Por Lorenzo Carrasco.
O nervosismo de representantes do sistema financeiro diante das medidas emergenciais adotadas pelo governo federal e pelo Congresso Nacional, para fazer frente à tragédia no Rio Grande do Sul, sugere um temor mal disfarçado de que elas possam ampliar a percepção da inviabilidade de reconstrução do estado (quiçá do país) com as “regras do jogo” monetárias e fiscais vigentes.
Só os cegos ideológicos não conseguem perceber que as três instâncias da federação brasileira se encontram manietadas por um sistema financeiro que há muito deixou de cumprir a sua função básica de apoiar os setores produtivos da economia. Da União à grande maioria dos municípios, todos estão enquadrados por draconianas restrições orçamentárias que os impedem de realizar obras de infraestrutura e atividades imprescindíveis para o Bem Comum e para proporcionar às próprias empresas privadas um ambiente de operações minimamente saudável e competitivo.
Aparentemente, para alguns, o Estado existe apenas para pouco mais que assegurar a perpetuação desse estado de coisas, inclusive, socorrendo o sistema financeiro dos seus próprios excessos, como na grande Crise de 2008 e, antes, no Brasil, por ocasião do famigerado PROER, que escancarou a porteira para a atual concentração bancária no país.
A dívida dos estados, dos quais a do RS é a terceira maior, é uma evidência desse processo. Renegociada em 1997 sobre um montante total de R$ 112 bilhões, os estados já pagaram mais de R$ 400 bilhões e seguem devendo R$ 591 bilhões. Apenas o Rio de Janeiro tem uma dívida de R$ 190 bilhões, contra uma receita líquida de R$ 88 bilhões em 2023. Que “capitalismo” é esse?

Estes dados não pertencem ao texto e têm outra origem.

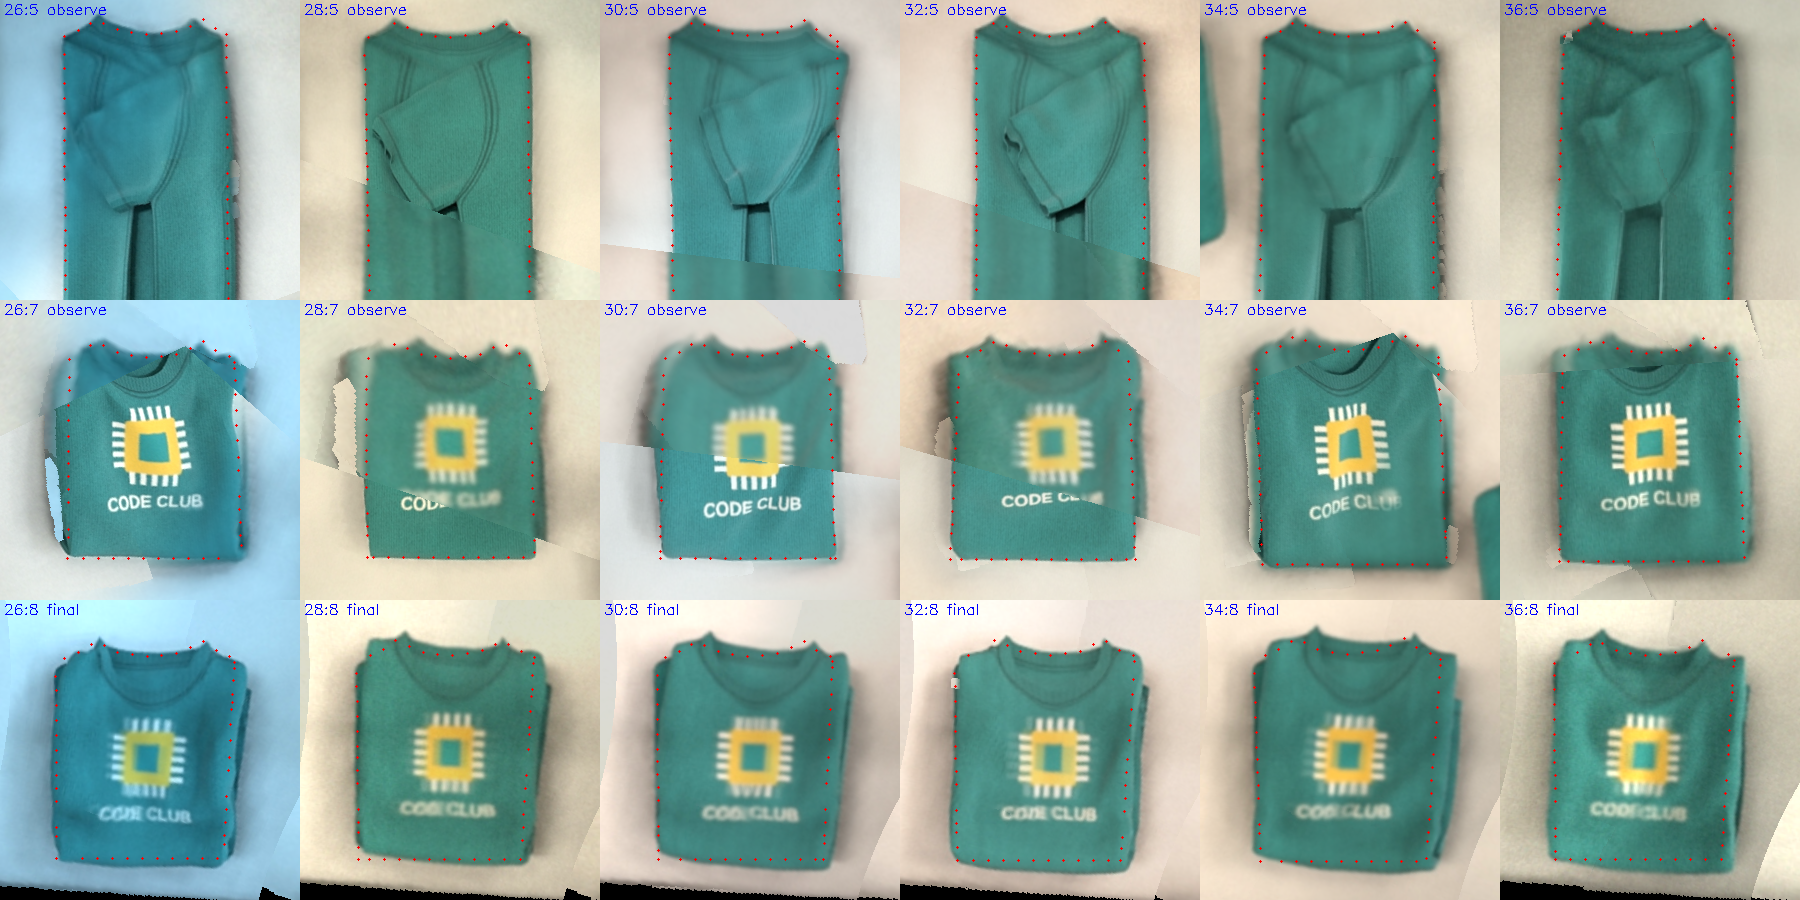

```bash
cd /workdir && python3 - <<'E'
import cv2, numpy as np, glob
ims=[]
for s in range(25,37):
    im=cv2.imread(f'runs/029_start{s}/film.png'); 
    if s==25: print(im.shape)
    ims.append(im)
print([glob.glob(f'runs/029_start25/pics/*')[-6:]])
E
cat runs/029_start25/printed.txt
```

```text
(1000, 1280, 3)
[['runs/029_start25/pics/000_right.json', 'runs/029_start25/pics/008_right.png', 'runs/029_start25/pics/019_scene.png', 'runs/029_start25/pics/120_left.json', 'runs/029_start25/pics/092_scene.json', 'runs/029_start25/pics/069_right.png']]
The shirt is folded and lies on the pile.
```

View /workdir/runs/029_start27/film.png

No caso do RS, salta aos olhos que a reconstrução exigirá não só uma abordagem diferente para as finanças públicas, mas também novos parâmetros de gestão territorial que reduzam os efeitos de futuros eventos meteorológicos extremos. Neles se incluem critérios de engenharia (já conhecidos) para aumentar a permeabilidade dos solos urbanos e, em alguns casos, rurais, normas mais rigorosas para reduzir a ocupação das áreas de risco, como as planícies de inundação dos rios, e outros, sem falar na necessária fiscalização quanto ao cumprimento desses requisitos.
É evidente que tudo isso cabe às instituições públicas de Estado, em consonância com as representações da cidadania.
Esses são apenas alguns dos ensinamentos que a tragédia no RS pode oferecer, não só aos gaúchos, mas também aos brasileiros em geral, algo que parece estar incomodando os adeptos dos “anarcocapitalismo” que vivem em realidades paralelas.